2.2 The events that have the greatest economic consequences.
# top 20 for damages
print(xtable(as.data.frame(StormSummary3)[1:20, ], digits=0, auto = TRUE, caption='Top 20 events for economic damages'),type='html')
## Warning in formatC(x = c(5661968450, 2607872800, 414953270, 5000,
## 3025954473, : NAs introduced by coercion to integer range
| EVTYPE | PropDam | PropDam_AVG | CropDam | CropDam_AVG | TotalDamages | TotalDamages_AVG | |
|---|---|---|---|---|---|---|---|
| 1 | FLOOD | 144657709807 | 5711826 | NA | 223563 | 150319678257 | 150319678257 |
| 2 | HURRICANE/TYPHOON | 69305840000 | 787566364 | NA | 29634918 | 71913712800 | 71913712800 |
| 3 | TORNADO | 56947380617 | 938920 | 414953270 | 6842 | 57362333887 | 57362333887 |
| 4 | STORM SURGE | 43323536000 | 165990559 | 5000 | 19 | 43323541000 | 43323541000 |
| 5 | HAIL | 15735267513 | 54511 | NA | 10483 | 18761221986 | 18761221986 |
| 6 | FLASH FLOOD | 16822673979 | 309941 | 1421317100 | 26186 | 18243991079 | 18243991079 |
| 7 | DROUGHT | 1046106000 | 420461 | NA | 5615983 | 15018672000 | 15018672000 |
| 8 | HURRICANE | 11868319010 | 68208730 | NA | 15758103 | 14610229010 | 14610229010 |
| 9 | RIVER FLOOD | 5118945500 | 29589280 | NA | 29072017 | 10148404500 | 10148404500 |
| 10 | ICE STORM | 3944927860 | 1966564 | NA | 2503546 | 8967041360 | 8967041360 |
| 11 | TROPICAL STORM | 7703890550 | 11165059 | 678346000 | 983110 | 8382236550 | 8382236550 |
| 12 | WINTER STORM | 6688497251 | 585017 | 26944000 | 2357 | 6715441251 | 6715441251 |
| 13 | HIGH WIND | 5270046260 | 260738 | 638571300 | 31594 | 5908617560 | 5908617560 |
| 14 | WILDFIRE | 4765114000 | 1725865 | 295472800 | 107017 | 5060586800 | 5060586800 |
| 15 | TSTM WIND | 4484928495 | 20392 | 554007350 | 2519 | 5038935845 | 5038935845 |
| 16 | STORM SURGE/TIDE | 4641188000 | 31359378 | 850000 | 5743 | 4642038000 | 4642038000 |
| 17 | THUNDERSTORM WIND | 3483122472 | 42187 | 414843050 | 5025 | 3897965522 | 3897965522 |
| 18 | HURRICANE OPAL | 3172846000 | 352538444 | 19000000 | 2111111 | 3191846000 | 3191846000 |
| 19 | WILD/FOREST FIRE | 3001829500 | 2060281 | 106796830 | 73299 | 3108626330 | 3108626330 |
| 20 | HEAVY RAIN/SEVERE WEATHER | 2500000000 | 1250000000 | 0 | 0 | 2500000000 | 2500000000 |
# modification for the graph label
levels(StormSummary3$EVTYPE) <- gsub(" ", "\n",levels(StormSummary3$EVTYPE))
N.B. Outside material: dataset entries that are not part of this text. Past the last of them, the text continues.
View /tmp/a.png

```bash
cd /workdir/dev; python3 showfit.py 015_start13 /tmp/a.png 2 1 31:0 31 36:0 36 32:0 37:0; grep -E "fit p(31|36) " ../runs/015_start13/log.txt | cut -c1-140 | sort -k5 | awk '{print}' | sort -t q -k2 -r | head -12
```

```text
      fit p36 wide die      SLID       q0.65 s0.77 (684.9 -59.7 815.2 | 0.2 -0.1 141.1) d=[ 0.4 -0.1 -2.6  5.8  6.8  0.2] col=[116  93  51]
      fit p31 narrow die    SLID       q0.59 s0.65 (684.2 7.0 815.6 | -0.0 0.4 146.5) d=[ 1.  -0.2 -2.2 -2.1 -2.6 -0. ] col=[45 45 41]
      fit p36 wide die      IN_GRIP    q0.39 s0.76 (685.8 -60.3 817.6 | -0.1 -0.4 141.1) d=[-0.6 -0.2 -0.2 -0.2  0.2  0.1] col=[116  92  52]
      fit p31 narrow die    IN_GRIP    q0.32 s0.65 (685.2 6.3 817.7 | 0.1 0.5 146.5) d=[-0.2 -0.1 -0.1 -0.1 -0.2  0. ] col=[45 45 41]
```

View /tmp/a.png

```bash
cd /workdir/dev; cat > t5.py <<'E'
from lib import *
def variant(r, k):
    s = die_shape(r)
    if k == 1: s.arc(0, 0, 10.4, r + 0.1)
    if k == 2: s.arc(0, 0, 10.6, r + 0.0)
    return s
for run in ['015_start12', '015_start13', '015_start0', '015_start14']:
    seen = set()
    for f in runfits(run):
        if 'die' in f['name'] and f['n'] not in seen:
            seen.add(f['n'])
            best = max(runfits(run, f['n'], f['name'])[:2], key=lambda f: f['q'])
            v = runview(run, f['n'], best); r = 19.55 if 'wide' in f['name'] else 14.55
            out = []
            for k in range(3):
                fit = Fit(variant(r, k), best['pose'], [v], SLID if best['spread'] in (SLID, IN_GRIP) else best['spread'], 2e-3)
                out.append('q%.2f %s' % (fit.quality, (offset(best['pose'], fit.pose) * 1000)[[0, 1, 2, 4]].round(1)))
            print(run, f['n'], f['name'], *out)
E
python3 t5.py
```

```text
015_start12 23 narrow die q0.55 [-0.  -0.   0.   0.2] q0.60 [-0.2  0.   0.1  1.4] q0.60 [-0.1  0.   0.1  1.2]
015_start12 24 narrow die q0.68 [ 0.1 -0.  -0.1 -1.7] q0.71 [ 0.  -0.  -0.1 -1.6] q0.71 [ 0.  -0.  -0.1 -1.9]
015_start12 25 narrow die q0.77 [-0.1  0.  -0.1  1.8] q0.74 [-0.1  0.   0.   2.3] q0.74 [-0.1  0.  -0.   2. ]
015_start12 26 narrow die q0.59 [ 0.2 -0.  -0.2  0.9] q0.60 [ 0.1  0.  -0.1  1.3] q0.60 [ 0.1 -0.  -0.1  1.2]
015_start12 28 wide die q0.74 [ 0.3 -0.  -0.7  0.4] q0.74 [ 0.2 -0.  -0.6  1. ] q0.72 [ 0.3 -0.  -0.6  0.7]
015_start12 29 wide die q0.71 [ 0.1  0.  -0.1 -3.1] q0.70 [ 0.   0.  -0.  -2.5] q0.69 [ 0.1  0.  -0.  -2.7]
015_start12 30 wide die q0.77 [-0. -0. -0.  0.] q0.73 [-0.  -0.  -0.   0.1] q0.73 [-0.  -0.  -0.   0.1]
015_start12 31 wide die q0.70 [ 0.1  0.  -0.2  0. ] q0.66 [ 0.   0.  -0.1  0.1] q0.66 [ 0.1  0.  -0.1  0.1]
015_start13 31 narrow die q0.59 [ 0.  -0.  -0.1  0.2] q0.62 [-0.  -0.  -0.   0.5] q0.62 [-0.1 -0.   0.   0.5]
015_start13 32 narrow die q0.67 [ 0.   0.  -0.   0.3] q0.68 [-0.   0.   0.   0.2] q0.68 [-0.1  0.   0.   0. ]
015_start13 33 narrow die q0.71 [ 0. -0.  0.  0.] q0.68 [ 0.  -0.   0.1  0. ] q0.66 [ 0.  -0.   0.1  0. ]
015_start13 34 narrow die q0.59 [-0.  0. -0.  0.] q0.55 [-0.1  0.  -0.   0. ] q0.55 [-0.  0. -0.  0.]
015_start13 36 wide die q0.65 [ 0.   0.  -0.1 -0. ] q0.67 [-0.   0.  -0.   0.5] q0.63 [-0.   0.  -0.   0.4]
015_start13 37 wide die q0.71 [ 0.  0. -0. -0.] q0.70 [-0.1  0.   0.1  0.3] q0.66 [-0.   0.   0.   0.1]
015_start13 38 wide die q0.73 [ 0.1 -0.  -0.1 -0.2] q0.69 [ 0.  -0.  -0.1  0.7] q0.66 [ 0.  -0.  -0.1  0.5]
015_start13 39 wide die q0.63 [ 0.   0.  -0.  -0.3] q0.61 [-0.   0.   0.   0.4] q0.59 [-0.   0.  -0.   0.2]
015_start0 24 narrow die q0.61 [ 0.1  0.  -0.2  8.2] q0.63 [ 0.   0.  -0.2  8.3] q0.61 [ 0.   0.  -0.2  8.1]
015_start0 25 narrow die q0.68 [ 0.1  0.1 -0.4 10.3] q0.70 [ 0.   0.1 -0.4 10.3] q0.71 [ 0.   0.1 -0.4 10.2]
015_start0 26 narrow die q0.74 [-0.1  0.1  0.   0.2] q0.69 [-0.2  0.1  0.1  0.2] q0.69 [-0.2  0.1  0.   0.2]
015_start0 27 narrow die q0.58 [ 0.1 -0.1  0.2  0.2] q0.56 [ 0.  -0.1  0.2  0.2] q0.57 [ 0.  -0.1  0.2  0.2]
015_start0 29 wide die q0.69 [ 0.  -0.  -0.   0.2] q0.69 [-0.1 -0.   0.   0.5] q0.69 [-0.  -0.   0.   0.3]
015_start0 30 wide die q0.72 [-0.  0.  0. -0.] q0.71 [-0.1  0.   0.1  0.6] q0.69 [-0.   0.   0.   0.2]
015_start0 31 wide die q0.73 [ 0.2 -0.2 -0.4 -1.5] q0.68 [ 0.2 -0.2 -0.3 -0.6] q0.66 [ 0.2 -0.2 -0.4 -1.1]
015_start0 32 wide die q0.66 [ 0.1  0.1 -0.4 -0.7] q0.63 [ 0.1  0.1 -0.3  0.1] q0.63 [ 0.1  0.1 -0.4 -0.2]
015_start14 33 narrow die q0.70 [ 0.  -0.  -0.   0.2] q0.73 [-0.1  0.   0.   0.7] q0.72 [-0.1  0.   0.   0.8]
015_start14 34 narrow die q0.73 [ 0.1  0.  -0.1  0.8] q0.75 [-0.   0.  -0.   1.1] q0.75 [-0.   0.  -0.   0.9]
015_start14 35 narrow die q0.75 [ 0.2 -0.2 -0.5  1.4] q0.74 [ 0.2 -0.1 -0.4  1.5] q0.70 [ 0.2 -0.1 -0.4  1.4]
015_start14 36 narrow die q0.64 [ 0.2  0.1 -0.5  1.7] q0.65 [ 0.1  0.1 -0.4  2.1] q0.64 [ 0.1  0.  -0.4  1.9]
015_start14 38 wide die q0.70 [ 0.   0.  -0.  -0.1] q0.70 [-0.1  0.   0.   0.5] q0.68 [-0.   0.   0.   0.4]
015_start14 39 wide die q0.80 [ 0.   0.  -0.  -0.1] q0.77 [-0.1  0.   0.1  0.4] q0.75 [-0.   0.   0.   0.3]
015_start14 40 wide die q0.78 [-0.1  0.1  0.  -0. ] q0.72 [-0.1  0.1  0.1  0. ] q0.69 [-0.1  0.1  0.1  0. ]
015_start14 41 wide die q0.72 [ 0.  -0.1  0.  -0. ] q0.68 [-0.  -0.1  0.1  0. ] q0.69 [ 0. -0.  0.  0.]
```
# desc order for the graph
StormSummary3$EVTYPE <- factor(StormSummary3$EVTYPE, levels = StormSummary3$EVTYPE[order(StormSummary3$TotalDamages, decreasing=TRUE)])
# graph with damages per event
h <- ggplot(head(as.data.frame(StormSummary3),n=8), aes(EVTYPE, TotalDamages/1000000000))
h+geom_bar(stat='identity')+labs(title="Top weather events for damages (billions of dollars)", x="Event",y="Total Damages (billions of dollars)")
Based on the data, FLOOD have the greatest economic consequences.